Корейский анклав возник здесь сравнительно недавно; еще в начале двухтысячных в этой больнице работали совсем другие люди. Но несколько лет назад начался ледниковый период (заморозка бюджета в Национальных институтах здоровья, реформа Обамы) с сопутствующим вымиранием мастодонтов. Кто-то вышел на пенсию, кто-то перешел в частную клинику. В нашем отделении остались два пожилых корейца, доктор Пак и доктор Ким (прежний начальник, американец ирландского происхождения, вечно путал их и до последнего дня считал китайцами). Такой же массовый «исход врачей» произошел и в других отделениях.
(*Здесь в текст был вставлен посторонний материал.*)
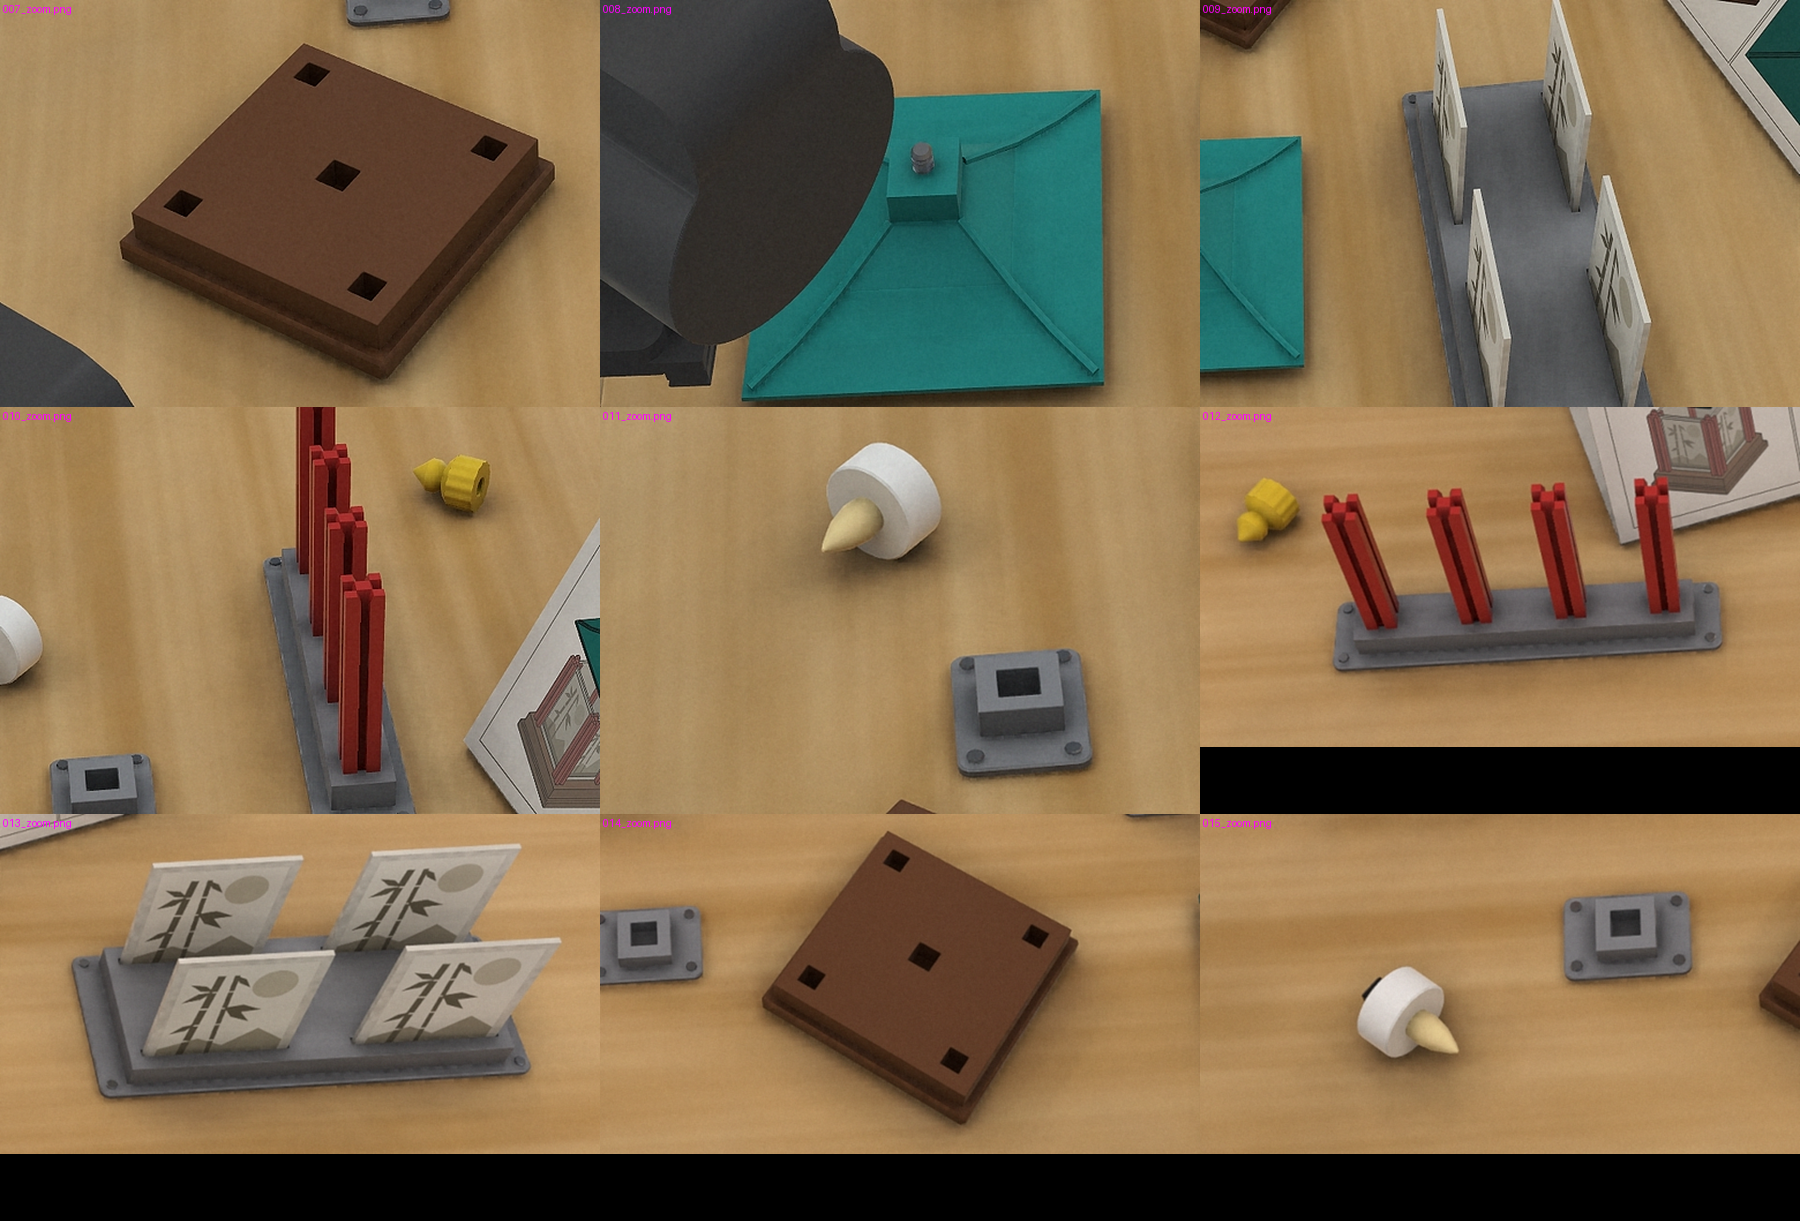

В результате онкологический центр при Рокриверском университете опустел, как после стихийного бедствия. Совет попечителей рассудил, что единственный возможный выход из ситуации – назначить нового главврача. Выбор пал на знаменитого Ли Кан Хо, одного из основоположников стереотаксической радиохирургии мозга. Новый главврач, в свою очередь, предложил немудрящий план действий: чтобы спасти госпиталь, нужно нанять молодых. Вскоре состав отделения гематологии-онкологии пополнился двумя корейскими именами, Чхве Чжэ Чун и О Чжи Ён, а в отделение лучевой терапии взяли Джулию Сун и меня. По правде сказать, я попал в этот список почти случайно, а именно – благодаря лабораторным грызунам. Как выяснилось, мои последние, неопубликованные результаты по облучению ксенотрансплантата глиобластомы совпадали с результатами самого Ли. Узнав об этом от моего бывшего научного руководителя, с которым они разговорились за ужином на каком-то симпозиуме, Ли немедленно сделал меня соавтором в своей новой статье, а затем предложил мне работу. Предложение пришлось как нельзя кстати: как раз в это время завотделением в индийском госпитале, где я провел предыдущие четыре года, собирался дать мне пинка, чтобы освободить место для своего зятя. Таким образом, я перебрался из Индии в Корею, не покидая пределов Нью-Йорка.